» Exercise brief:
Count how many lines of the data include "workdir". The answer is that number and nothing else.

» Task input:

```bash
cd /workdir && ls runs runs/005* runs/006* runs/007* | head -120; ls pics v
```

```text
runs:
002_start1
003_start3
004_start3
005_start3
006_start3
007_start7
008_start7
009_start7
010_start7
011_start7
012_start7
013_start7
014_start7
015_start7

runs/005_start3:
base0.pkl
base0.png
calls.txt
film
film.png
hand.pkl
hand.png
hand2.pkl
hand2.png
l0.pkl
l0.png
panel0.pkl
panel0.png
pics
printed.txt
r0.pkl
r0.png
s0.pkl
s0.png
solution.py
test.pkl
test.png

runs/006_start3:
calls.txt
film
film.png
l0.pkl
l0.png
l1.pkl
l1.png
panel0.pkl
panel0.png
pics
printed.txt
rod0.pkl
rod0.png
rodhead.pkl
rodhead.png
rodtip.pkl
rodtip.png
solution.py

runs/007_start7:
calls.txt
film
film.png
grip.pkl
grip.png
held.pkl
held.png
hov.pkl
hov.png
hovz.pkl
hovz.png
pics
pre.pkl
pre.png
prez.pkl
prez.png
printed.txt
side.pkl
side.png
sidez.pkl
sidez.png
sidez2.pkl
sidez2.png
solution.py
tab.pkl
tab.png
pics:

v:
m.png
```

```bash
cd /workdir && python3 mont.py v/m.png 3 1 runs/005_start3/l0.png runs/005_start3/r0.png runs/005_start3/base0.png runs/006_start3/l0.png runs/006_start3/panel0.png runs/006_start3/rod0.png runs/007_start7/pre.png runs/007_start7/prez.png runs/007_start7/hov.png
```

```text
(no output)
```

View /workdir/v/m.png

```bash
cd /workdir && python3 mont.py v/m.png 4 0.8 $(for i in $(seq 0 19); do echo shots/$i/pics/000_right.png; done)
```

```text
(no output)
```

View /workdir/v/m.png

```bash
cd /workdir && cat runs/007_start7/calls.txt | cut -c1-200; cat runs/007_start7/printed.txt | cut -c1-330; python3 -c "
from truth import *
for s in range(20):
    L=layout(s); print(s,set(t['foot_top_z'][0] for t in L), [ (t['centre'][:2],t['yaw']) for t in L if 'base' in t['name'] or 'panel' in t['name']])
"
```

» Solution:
6